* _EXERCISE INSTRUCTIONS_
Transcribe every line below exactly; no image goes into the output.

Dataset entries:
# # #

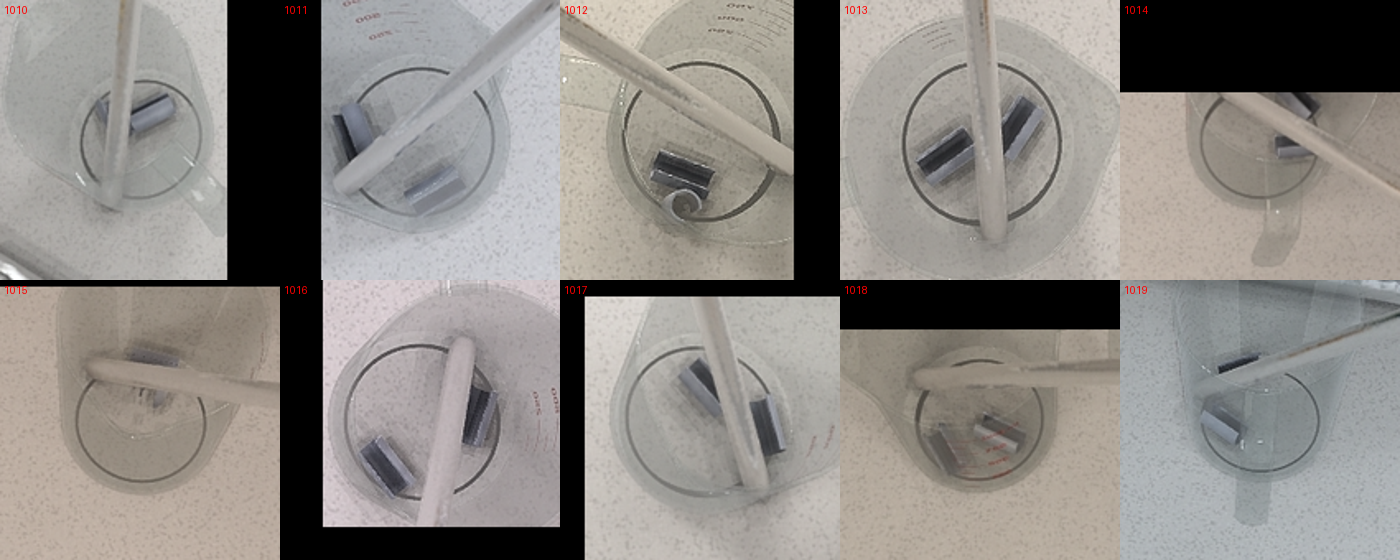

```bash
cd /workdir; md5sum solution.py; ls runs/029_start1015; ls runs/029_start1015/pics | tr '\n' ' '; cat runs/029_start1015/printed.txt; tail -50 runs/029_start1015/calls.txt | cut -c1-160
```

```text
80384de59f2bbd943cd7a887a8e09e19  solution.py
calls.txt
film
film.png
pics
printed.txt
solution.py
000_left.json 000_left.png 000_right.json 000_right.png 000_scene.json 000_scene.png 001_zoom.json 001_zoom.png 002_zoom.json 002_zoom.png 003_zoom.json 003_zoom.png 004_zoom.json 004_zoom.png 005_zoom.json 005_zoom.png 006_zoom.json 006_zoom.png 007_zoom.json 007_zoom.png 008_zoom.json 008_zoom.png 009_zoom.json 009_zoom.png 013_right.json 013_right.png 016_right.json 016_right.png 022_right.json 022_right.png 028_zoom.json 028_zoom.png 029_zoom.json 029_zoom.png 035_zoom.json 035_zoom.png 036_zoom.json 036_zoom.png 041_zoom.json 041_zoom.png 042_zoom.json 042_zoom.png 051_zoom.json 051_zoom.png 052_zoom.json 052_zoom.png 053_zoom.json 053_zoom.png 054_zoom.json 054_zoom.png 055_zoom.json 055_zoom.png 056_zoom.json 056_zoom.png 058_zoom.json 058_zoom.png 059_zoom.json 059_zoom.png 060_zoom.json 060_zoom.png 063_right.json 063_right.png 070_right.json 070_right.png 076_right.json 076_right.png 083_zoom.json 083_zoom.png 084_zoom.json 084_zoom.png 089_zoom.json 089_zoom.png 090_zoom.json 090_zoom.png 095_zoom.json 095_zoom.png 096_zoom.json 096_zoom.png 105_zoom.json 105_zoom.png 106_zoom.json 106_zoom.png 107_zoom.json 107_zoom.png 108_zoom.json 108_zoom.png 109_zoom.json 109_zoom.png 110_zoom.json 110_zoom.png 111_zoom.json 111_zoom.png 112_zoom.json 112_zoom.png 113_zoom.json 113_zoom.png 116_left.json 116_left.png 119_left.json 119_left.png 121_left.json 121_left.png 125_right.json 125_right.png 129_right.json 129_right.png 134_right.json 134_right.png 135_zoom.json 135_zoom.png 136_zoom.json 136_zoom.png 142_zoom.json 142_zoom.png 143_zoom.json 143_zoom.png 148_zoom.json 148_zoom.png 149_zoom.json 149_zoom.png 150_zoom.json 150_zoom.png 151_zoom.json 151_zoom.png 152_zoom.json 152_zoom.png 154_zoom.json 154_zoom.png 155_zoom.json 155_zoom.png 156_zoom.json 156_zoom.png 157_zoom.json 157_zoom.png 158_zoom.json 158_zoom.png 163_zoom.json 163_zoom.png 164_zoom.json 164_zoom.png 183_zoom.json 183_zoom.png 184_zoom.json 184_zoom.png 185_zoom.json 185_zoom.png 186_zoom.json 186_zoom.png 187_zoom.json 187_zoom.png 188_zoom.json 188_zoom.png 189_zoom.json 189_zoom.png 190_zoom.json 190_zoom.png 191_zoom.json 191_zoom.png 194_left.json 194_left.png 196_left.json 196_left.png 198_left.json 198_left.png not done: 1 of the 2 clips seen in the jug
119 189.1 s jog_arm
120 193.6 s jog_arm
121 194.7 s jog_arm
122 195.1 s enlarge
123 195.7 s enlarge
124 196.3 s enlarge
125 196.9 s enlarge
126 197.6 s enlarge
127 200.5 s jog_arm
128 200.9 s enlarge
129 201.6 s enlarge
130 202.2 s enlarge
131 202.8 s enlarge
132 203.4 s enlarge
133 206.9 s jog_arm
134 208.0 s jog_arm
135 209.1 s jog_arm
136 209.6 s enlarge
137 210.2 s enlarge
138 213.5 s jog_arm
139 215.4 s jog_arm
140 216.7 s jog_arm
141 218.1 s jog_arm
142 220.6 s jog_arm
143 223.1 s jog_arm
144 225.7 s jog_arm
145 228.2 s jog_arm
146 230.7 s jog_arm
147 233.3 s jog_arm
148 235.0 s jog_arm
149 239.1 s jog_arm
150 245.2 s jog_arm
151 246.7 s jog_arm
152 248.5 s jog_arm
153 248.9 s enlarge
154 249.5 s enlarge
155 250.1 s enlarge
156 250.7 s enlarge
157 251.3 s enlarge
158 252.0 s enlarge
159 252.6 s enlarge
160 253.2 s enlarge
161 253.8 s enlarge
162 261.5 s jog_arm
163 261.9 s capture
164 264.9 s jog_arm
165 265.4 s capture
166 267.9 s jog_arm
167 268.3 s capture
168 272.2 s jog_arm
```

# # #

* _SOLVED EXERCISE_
```bash
cd /workdir; md5sum solution.py; ls runs/029_start1015; ls runs/029_start1015/pics | tr '\n' ' '; cat runs/029_start1015/printed.txt; tail -50 runs/029_start1015/calls.txt | cut -c1-160
```

```text
80384de59f2bbd943cd7a887a8e09e19  solution.py
calls.txt
film
film.png
pics
printed.txt
solution.py
000_left.json 000_left.png 000_right.json 000_right.png 000_scene.json 000_scene.png 001_zoom.json 001_zoom.png 002_zoom.json 002_zoom.png 003_zoom.json 003_zoom.png 004_zoom.json 004_zoom.png 005_zoom.json 005_zoom.png 006_zoom.json 006_zoom.png 007_zoom.json 007_zoom.png 008_zoom.json 008_zoom.png 009_zoom.json 009_zoom.png 013_right.json 013_right.png 016_right.json 016_right.png 022_right.json 022_right.png 028_zoom.json 028_zoom.png 029_zoom.json 029_zoom.png 035_zoom.json 035_zoom.png 036_zoom.json 036_zoom.png 041_zoom.json 041_zoom.png 042_zoom.json 042_zoom.png 051_zoom.json 051_zoom.png 052_zoom.json 052_zoom.png 053_zoom.json 053_zoom.png 054_zoom.json 054_zoom.png 055_zoom.json 055_zoom.png 056_zoom.json 056_zoom.png 058_zoom.json 058_zoom.png 059_zoom.json 059_zoom.png 060_zoom.json 060_zoom.png 063_right.json 063_right.png 070_right.json 070_right.png 076_right.json 076_right.png 083_zoom.json 083_zoom.png 084_zoom.json 084_zoom.png 089_zoom.json 089_zoom.png 090_zoom.json 090_zoom.png 095_zoom.json 095_zoom.png 096_zoom.json 096_zoom.png 105_zoom.json 105_zoom.png 106_zoom.json 106_zoom.png 107_zoom.json 107_zoom.png 108_zoom.json 108_zoom.png 109_zoom.json 109_zoom.png 110_zoom.json 110_zoom.png 111_zoom.json 111_zoom.png 112_zoom.json 112_zoom.png 113_zoom.json 113_zoom.png 116_left.json 116_left.png 119_left.json 119_left.png 121_left.json 121_left.png 125_right.json 125_right.png 129_right.json 129_right.png 134_right.json 134_right.png 135_zoom.json 135_zoom.png 136_zoom.json 136_zoom.png 142_zoom.json 142_zoom.png 143_zoom.json 143_zoom.png 148_zoom.json 148_zoom.png 149_zoom.json 149_zoom.png 150_zoom.json 150_zoom.png 151_zoom.json 151_zoom.png 152_zoom.json 152_zoom.png 154_zoom.json 154_zoom.png 155_zoom.json 155_zoom.png 156_zoom.json 156_zoom.png 157_zoom.json 157_zoom.png 158_zoom.json 158_zoom.png 163_zoom.json 163_zoom.png 164_zoom.json 164_zoom.png 183_zoom.json 183_zoom.png 184_zoom.json 184_zoom.png 185_zoom.json 185_zoom.png 186_zoom.json 186_zoom.png 187_zoom.json 187_zoom.png 188_zoom.json 188_zoom.png 189_zoom.json 189_zoom.png 190_zoom.json 190_zoom.png 191_zoom.json 191_zoom.png 194_left.json 194_left.png 196_left.json 196_left.png 198_left.json 198_left.png not done: 1 of the 2 clips seen in the jug
119 189.1 s jog_arm
120 193.6 s jog_arm
121 194.7 s jog_arm
122 195.1 s enlarge
123 195.7 s enlarge
124 196.3 s enlarge
125 196.9 s enlarge
126 197.6 s enlarge
127 200.5 s jog_arm
128 200.9 s enlarge
129 201.6 s enlarge
130 202.2 s enlarge
131 202.8 s enlarge
132 203.4 s enlarge
133 206.9 s jog_arm
134 208.0 s jog_arm
135 209.1 s jog_arm
136 209.6 s enlarge
137 210.2 s enlarge
138 213.5 s jog_arm
139 215.4 s jog_arm
140 216.7 s jog_arm
141 218.1 s jog_arm
142 220.6 s jog_arm
143 223.1 s jog_arm
144 225.7 s jog_arm
145 228.2 s jog_arm
146 230.7 s jog_arm
147 233.3 s jog_arm
148 235.0 s jog_arm
149 239.1 s jog_arm
150 245.2 s jog_arm
151 246.7 s jog_arm
152 248.5 s jog_arm
153 248.9 s enlarge
154 249.5 s enlarge
155 250.1 s enlarge
156 250.7 s enlarge
157 251.3 s enlarge
158 252.0 s enlarge
159 252.6 s enlarge
160 253.2 s enlarge
161 253.8 s enlarge
162 261.5 s jog_arm
163 261.9 s capture
164 264.9 s jog_arm
165 265.4 s capture
166 267.9 s jog_arm
167 268.3 s capture
168 272.2 s jog_arm
```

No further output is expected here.